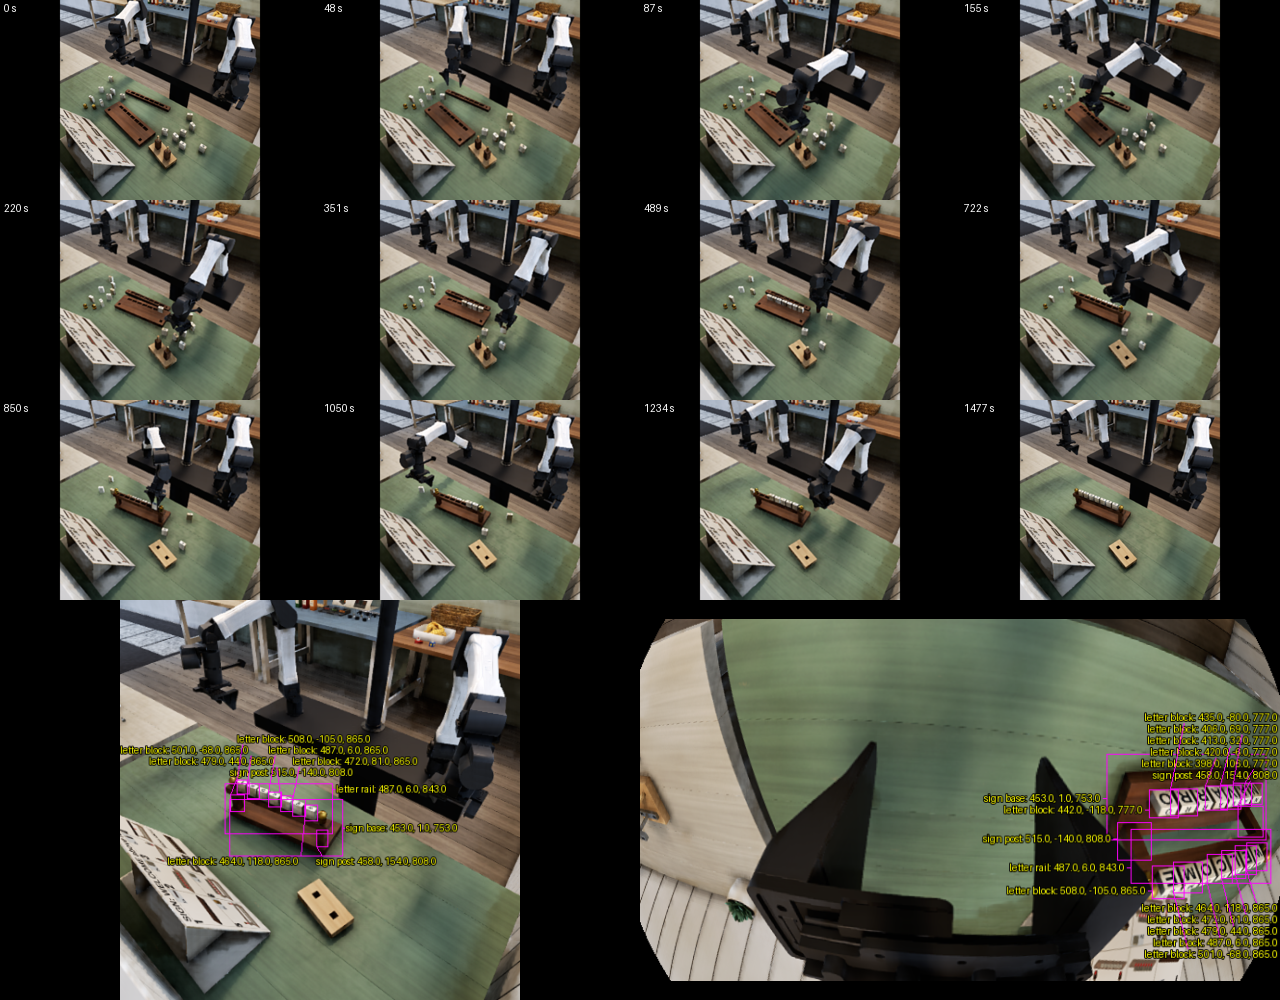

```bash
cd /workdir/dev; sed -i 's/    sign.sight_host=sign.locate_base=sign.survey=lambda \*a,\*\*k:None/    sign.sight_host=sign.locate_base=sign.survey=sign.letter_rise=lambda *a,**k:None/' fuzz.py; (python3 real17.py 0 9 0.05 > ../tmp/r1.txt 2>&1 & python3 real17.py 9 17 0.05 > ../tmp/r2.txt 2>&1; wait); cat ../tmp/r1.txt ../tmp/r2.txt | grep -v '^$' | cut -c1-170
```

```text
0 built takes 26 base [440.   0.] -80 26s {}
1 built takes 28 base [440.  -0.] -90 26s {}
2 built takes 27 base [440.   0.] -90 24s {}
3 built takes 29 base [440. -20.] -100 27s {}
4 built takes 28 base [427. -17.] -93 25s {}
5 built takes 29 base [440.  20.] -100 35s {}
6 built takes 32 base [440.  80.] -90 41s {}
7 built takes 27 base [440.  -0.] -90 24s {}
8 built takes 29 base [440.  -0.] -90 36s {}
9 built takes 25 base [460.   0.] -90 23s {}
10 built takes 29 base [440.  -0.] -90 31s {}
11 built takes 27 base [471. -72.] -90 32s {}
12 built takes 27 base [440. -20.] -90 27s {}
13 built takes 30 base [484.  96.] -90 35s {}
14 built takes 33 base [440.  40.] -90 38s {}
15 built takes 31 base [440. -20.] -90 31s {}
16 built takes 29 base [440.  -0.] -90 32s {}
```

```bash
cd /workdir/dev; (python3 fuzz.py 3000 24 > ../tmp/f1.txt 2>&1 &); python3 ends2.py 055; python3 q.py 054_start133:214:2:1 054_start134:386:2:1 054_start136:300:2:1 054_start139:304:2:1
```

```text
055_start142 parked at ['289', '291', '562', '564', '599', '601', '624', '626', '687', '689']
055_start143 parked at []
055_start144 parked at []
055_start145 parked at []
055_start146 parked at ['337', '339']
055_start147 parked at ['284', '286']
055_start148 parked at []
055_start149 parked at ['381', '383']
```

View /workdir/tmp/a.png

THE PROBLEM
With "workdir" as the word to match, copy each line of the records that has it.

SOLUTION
cd /workdir/dev; sed -i 's/    sign.sight_host=sign.locate_base=sign.survey=lambda \*a,\*\*k:None/    sign.sight_host=sign.locate_base=sign.survey=sign.letter_rise=lambda *a,**k:None/' fuzz.py; (python3 real17.py 0 9 0.05 > ../tmp/r1.txt 2>&1 & python3 real17.py 9 17 0.05 > ../tmp/r2.txt 2>&1; wait); cat ../tmp/r1.txt ../tmp/r2.txt | grep -v '^$' | cut -c1-170
cd /workdir/dev; (python3 fuzz.py 3000 24 > ../tmp/f1.txt 2>&1 &); python3 ends2.py 055; python3 q.py 054_start133:214:2:1 054_start134:386:2:1 054_start136:300:2:1 054_start139:304:2:1
View /workdir/tmp/a.png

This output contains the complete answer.